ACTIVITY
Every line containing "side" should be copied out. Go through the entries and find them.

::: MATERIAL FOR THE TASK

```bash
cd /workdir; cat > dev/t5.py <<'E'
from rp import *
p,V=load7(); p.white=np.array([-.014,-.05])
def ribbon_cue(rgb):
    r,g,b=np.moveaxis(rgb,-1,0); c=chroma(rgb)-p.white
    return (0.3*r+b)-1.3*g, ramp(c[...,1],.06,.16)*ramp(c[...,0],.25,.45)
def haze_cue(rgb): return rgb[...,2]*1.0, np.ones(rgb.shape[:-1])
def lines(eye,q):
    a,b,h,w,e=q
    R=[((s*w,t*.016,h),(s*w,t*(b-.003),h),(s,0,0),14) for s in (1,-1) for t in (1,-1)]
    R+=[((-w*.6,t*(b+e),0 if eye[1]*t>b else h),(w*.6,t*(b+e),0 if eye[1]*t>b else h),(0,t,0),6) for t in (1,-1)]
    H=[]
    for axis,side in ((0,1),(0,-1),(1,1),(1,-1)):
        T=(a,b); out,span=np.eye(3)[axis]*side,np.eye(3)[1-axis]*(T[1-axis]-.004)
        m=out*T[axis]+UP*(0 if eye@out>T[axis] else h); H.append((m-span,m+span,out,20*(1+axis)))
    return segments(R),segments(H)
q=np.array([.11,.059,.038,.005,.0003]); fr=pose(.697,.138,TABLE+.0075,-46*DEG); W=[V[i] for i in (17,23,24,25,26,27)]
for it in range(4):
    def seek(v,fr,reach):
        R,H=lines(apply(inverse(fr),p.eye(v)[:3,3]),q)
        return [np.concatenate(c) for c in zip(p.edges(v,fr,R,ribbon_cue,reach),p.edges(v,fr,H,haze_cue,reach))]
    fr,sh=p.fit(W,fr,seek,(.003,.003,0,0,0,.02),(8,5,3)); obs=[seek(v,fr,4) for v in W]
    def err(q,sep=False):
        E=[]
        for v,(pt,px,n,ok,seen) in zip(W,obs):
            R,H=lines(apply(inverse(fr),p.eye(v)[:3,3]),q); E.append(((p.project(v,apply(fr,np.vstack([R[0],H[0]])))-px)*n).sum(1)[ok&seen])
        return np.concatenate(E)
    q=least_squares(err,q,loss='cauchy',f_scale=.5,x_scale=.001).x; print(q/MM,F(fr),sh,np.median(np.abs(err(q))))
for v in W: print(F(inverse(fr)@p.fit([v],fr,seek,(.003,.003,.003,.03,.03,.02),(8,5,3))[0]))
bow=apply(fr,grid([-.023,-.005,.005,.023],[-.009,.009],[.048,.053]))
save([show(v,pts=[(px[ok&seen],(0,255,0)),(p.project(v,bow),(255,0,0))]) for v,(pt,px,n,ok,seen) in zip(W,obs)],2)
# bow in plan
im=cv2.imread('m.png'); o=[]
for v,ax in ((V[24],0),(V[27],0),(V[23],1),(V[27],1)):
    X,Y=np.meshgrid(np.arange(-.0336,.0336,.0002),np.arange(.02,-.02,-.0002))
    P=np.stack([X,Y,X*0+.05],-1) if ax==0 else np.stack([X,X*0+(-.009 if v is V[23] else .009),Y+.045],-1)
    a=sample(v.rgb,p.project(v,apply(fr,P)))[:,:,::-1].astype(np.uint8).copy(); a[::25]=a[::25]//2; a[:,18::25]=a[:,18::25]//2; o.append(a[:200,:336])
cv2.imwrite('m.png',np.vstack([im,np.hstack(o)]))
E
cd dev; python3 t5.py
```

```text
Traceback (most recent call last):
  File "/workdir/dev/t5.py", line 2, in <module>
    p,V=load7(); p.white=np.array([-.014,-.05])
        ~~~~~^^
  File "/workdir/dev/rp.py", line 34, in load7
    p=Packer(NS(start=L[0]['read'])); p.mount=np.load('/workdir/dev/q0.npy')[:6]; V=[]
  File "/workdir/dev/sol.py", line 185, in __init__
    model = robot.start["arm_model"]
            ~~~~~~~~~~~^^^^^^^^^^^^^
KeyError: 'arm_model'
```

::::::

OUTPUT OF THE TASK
    for axis,side in ((0,1),(0,-1),(1,1),(1,-1)):
        T=(a,b); out,span=np.eye(3)[axis]*side,np.eye(3)[1-axis]*(T[1-axis]-.004)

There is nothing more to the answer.